To configure pagekite.py as a front-end server, you will need to have a server with a publicly visible IP address, and you will need to configure DNS correctly, as discussed below.

Assuming you are not already running a web server on that machine, the optimal configuration is to run pagekite.py so it listens on a few ports (80 and 443 at least), like so:

frontend$ sudo pagekite.py \
  --isfrontend \
  --ports=80,443 --protos=http,https,websocket \
  --domain=http,https:YOURNAME:YOURSECRET

In this case, YOURNAME must be a DNS name which points to the IP of the front-end server (either an A or CNAME record), and YOURSECRET is a shared secret of your choosing - it has to match on the back-end, or the connection will be rejected.

Perceptive readers will have noticed a few problems with this though. One, is that you are running pagekite.py as root, which is generally frowned upon by those concerned with security. Another, is you have only enabled a single back-end, which is a bit limited.

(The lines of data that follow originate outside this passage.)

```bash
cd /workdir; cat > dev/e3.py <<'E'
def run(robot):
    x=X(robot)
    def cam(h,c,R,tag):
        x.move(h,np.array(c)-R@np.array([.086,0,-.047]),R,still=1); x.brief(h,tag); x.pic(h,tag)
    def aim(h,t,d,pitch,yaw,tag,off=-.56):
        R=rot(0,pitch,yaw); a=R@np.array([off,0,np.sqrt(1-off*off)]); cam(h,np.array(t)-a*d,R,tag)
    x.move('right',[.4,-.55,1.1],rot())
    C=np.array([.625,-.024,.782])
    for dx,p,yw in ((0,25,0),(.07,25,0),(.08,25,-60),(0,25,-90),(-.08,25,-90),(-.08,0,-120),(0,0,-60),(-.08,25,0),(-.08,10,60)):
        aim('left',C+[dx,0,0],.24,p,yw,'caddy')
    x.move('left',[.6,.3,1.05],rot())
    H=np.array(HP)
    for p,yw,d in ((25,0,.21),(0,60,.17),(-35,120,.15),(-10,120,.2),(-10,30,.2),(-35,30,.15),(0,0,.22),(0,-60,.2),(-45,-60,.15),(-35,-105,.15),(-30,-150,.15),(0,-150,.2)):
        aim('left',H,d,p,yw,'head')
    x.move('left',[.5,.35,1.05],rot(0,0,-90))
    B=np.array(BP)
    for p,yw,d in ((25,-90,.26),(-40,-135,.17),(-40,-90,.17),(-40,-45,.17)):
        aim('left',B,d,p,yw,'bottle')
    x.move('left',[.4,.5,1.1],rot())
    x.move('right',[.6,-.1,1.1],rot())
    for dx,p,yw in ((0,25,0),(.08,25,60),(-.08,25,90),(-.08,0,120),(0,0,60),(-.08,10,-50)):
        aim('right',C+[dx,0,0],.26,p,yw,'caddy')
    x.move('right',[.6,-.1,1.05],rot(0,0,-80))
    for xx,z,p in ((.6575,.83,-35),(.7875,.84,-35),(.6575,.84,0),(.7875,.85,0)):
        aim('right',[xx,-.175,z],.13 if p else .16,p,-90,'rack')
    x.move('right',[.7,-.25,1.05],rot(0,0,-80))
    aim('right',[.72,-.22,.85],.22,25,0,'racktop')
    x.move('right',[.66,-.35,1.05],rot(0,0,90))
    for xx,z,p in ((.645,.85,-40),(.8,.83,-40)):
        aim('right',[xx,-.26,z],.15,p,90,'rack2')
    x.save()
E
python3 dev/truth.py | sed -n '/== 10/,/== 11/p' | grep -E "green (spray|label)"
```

The second problem is easily addressed, as the --domain parameter will accept wild-cards, and of course you can have as many --domain parameters as you like. So something like this might make sense:

frontend$ sudo pagekite.py \
  --isfrontend \
  --ports=80,443,8080 --protos=http,https,websocket \
  --domain=http,https,websocket:*.YOURDOMAIN.COM:YOURSECRET \
  --domain=http,https,websocket:*.YOUROTHERDOMAIN.NET:YOUROTHERSECRET

Unfortunately, root permissions are required in order to bind ports 80 and 443, but it is possible to instruct pagekite.py to drop all privileges as soon as possible, like so:

frontend$ sudo pagekite.py \
  --isfrontend \
  --runas=nobody:nogroup \
  --ports=80,443,8080 --protos=http,https,websocket \
  --domain=http,https,websocket:YOURNAME:YOURSECRET

This assumes the nobody user and nogroup group exist on your system. Replace with other values as necessary. See the section on Unix/Linux systems integration for more useful flags for running a production pagekite.py.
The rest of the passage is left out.